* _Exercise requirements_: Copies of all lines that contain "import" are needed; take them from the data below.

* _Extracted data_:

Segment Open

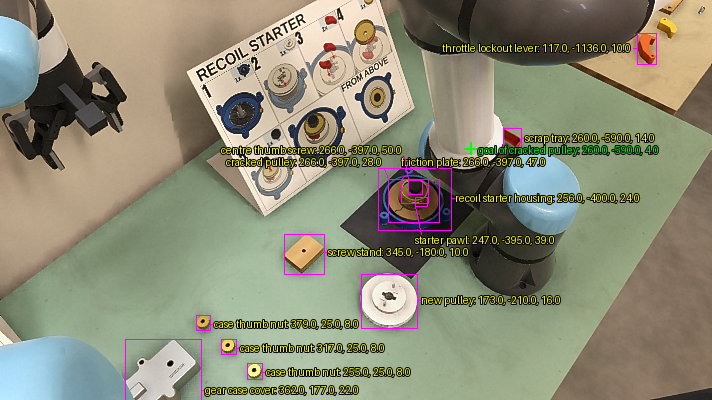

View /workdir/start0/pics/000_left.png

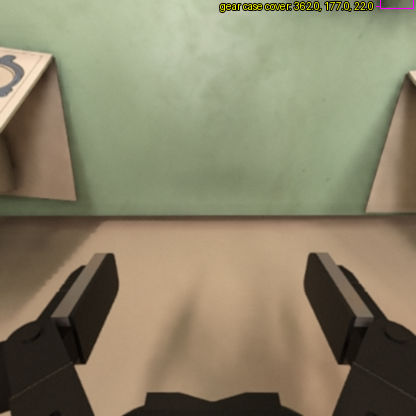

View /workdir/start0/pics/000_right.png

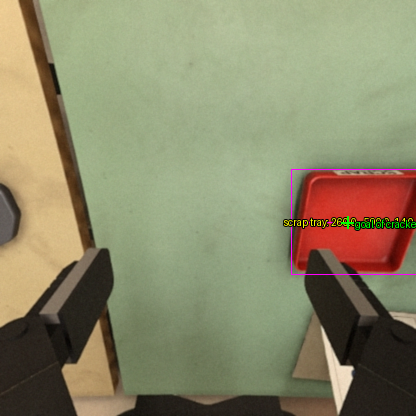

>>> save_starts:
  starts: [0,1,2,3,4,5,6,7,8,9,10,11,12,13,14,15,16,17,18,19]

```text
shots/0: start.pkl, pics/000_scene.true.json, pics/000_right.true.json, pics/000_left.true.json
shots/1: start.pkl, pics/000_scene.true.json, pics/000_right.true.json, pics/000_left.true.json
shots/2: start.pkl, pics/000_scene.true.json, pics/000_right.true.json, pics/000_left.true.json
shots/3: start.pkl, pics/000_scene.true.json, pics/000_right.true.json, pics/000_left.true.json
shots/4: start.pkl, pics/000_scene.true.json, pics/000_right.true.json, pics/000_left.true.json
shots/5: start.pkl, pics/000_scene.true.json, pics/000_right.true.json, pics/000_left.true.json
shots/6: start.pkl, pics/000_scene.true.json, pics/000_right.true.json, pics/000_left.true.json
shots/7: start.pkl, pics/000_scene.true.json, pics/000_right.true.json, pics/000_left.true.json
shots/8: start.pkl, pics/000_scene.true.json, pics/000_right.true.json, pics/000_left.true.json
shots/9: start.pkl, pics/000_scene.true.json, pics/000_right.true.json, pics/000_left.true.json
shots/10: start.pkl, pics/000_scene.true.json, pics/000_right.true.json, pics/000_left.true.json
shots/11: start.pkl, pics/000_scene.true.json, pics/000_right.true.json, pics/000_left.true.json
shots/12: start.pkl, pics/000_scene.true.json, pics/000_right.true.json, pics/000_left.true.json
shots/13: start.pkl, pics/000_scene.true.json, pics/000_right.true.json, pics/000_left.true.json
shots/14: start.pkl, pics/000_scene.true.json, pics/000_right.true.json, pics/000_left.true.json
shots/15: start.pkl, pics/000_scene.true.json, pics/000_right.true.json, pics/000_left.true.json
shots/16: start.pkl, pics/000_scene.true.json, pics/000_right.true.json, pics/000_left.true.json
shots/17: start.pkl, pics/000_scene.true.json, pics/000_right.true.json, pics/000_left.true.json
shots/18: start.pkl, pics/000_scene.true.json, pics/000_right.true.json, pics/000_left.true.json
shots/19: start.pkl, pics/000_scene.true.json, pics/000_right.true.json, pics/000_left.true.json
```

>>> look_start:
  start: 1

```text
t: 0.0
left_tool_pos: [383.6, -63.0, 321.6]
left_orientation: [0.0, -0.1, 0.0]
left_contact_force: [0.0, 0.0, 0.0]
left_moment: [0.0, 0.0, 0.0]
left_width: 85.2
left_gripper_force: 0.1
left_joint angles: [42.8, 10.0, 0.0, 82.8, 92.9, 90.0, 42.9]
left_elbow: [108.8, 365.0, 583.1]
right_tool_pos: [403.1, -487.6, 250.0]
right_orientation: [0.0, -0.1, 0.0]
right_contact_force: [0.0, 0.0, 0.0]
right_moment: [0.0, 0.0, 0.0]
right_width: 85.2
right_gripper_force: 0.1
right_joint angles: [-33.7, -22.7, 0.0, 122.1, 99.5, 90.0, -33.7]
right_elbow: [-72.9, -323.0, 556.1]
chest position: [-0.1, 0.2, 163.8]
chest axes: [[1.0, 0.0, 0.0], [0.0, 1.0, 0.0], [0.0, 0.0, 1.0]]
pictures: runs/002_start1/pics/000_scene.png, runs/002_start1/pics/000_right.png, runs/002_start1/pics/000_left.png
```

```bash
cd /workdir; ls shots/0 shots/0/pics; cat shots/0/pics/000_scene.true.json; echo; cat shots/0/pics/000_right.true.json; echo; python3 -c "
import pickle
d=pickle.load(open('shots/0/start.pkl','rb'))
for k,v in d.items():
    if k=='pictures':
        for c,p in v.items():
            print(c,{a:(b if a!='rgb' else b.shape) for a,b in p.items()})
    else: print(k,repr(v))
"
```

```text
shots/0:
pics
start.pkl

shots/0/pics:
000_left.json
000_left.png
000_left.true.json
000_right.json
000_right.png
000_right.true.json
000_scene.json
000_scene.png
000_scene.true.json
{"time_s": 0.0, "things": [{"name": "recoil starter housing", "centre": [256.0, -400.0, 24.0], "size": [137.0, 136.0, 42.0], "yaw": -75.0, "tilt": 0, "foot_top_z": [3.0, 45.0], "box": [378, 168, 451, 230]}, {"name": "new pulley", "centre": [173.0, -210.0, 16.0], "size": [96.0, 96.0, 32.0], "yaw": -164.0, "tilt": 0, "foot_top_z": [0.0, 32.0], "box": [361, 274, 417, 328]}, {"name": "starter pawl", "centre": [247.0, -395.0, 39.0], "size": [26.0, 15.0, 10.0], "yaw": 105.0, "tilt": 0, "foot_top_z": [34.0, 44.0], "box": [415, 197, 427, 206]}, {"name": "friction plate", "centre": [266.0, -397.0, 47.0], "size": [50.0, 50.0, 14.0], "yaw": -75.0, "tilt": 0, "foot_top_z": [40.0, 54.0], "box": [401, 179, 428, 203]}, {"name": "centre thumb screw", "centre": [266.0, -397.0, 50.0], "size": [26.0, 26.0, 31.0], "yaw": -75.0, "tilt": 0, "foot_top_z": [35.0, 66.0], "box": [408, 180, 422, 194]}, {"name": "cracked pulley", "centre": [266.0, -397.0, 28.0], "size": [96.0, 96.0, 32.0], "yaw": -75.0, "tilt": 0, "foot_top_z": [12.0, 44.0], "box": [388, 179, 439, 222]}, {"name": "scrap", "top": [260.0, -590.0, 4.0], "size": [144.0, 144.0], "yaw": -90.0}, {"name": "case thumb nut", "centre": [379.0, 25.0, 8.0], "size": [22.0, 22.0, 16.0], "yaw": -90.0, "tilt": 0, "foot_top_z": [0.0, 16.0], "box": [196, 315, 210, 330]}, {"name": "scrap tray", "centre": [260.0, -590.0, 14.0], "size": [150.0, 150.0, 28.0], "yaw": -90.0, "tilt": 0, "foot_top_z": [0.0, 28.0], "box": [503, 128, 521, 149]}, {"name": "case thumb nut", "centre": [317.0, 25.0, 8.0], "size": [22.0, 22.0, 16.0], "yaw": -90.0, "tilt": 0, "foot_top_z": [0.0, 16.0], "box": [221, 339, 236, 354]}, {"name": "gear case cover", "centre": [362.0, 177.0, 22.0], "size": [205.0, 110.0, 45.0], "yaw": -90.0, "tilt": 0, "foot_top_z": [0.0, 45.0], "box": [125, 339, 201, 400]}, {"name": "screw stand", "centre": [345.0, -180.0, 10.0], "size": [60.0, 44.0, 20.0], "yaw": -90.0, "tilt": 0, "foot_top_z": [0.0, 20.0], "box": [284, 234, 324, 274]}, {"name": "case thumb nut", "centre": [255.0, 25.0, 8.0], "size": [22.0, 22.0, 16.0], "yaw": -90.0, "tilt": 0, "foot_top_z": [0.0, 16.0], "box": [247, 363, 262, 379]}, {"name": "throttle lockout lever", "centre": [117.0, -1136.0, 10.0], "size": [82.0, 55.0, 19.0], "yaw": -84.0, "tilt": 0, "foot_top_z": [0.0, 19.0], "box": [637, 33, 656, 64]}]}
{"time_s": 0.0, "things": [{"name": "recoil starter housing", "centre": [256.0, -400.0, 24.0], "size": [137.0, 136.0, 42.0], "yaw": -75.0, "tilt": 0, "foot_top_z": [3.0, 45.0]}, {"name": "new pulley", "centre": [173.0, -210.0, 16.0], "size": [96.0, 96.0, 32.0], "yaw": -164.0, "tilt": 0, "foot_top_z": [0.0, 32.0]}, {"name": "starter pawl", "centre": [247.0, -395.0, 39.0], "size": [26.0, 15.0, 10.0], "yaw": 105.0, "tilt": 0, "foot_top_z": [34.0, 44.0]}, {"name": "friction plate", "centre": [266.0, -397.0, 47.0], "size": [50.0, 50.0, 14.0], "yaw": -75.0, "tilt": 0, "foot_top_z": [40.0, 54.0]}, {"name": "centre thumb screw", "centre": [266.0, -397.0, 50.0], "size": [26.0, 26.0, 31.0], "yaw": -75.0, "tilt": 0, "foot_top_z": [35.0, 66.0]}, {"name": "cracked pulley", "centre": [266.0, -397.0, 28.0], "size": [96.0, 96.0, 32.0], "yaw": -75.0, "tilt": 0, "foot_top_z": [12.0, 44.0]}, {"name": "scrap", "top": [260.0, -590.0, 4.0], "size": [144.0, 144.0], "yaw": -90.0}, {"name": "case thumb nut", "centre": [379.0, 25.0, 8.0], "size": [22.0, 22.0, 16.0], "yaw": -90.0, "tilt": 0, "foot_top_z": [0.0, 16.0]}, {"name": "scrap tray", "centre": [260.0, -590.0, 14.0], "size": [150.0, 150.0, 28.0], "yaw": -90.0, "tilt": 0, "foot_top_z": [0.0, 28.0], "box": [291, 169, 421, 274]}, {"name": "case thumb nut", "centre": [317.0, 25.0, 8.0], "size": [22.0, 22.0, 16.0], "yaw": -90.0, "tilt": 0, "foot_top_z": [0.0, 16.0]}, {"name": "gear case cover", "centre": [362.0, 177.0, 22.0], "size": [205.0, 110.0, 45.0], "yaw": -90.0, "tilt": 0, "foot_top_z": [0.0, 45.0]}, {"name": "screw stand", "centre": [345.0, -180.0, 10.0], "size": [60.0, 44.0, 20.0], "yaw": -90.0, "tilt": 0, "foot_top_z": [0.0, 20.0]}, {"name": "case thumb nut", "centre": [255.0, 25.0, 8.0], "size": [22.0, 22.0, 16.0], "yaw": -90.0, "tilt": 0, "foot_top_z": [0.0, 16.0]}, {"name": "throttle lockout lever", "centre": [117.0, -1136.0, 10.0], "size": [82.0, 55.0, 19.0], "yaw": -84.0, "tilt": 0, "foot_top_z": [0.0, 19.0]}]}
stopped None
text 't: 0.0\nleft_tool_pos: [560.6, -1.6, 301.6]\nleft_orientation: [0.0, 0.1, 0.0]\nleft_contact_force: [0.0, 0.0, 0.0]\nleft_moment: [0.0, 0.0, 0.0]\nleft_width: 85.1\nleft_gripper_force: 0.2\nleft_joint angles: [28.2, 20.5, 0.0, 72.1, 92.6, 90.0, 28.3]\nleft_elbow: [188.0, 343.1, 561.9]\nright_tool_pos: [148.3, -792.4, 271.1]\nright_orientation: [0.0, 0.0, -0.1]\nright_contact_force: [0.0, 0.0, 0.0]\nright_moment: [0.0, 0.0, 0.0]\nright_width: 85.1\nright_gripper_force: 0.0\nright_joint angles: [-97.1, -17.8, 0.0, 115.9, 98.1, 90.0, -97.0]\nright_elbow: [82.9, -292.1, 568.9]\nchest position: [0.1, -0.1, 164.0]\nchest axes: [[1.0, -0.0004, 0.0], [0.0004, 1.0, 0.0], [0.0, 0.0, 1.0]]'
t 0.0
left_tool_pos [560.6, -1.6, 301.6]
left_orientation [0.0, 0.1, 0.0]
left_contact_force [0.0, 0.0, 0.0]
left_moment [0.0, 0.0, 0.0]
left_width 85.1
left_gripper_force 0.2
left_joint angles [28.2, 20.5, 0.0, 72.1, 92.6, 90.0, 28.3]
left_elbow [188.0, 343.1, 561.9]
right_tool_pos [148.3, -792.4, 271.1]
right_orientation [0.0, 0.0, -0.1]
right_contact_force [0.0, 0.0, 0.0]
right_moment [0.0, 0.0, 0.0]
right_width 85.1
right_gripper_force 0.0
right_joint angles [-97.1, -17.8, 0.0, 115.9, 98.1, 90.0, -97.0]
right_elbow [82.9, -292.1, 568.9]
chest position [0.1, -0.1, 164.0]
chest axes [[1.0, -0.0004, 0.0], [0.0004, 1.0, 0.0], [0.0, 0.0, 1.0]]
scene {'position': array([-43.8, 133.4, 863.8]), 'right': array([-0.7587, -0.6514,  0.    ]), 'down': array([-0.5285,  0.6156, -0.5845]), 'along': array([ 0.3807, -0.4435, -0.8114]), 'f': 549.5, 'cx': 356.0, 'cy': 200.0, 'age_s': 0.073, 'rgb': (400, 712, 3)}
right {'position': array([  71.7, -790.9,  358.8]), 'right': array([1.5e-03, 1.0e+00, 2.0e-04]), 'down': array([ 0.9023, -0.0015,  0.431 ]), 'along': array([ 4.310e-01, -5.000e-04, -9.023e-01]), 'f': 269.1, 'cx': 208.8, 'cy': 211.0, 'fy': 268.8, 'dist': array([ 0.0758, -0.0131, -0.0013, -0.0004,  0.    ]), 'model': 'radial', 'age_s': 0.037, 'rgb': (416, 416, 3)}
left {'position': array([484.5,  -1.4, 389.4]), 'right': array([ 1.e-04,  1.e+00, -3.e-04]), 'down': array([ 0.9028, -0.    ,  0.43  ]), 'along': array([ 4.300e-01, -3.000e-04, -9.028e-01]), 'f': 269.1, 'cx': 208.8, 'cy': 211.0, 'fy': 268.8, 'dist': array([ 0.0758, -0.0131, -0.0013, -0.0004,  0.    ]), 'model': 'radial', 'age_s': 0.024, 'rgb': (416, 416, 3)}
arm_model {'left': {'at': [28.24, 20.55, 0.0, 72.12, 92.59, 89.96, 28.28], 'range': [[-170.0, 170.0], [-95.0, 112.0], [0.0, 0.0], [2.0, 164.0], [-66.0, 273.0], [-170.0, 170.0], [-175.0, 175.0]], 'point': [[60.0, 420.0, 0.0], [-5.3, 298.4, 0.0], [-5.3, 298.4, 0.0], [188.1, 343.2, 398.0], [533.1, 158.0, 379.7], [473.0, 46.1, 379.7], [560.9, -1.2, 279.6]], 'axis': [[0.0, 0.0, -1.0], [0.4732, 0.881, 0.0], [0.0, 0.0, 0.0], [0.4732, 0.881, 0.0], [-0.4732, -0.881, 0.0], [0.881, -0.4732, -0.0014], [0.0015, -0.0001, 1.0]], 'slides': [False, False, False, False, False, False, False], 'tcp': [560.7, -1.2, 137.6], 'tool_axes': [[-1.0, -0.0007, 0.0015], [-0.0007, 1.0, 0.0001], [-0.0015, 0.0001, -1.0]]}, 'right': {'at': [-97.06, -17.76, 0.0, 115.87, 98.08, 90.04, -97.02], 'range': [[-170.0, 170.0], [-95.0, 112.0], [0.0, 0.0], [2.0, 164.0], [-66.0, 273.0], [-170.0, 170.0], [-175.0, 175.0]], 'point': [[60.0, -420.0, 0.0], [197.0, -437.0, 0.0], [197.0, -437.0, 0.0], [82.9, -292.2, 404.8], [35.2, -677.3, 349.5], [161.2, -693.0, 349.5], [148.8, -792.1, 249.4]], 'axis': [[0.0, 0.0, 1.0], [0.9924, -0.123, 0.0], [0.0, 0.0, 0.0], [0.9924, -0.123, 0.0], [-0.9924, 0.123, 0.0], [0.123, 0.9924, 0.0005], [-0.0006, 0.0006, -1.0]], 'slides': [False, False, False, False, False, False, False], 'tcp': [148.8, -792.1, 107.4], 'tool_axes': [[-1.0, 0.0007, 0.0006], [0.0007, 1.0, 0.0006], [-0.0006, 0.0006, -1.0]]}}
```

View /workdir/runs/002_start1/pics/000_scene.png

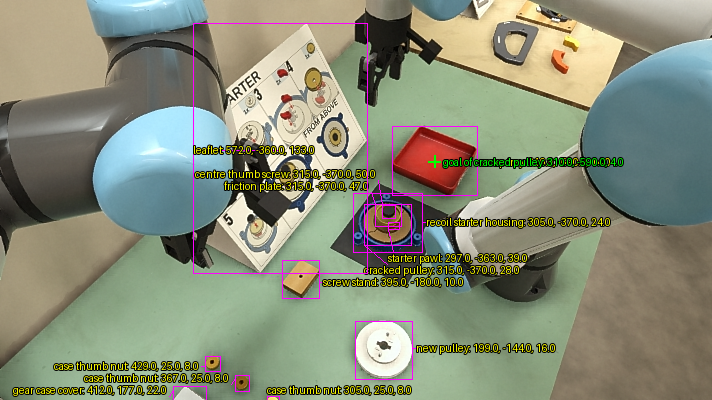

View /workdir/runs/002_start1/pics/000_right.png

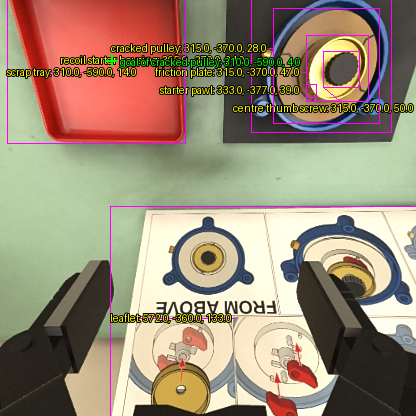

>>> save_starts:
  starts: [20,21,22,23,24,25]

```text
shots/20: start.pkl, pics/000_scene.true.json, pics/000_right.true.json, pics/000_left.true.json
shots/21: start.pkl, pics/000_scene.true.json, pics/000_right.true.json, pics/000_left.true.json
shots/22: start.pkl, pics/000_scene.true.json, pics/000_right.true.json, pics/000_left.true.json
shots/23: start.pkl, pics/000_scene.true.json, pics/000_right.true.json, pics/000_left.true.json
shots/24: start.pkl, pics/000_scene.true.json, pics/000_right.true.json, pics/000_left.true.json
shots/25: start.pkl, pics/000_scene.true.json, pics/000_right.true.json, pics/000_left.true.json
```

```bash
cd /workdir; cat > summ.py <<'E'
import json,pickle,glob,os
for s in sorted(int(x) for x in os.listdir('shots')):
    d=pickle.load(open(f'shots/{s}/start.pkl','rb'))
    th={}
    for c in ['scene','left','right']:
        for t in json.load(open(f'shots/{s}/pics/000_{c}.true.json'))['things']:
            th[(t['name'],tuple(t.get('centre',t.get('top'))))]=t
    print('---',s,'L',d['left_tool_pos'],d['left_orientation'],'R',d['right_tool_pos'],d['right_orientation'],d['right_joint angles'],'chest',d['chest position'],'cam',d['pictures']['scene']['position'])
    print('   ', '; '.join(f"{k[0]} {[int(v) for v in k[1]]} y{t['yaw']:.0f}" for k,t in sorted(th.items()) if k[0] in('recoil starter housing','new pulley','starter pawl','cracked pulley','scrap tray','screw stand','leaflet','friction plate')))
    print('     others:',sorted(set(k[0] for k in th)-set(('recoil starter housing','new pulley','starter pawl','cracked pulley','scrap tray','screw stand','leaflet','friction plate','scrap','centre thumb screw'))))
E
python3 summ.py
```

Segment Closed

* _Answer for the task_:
import pickle
import json,pickle,glob,os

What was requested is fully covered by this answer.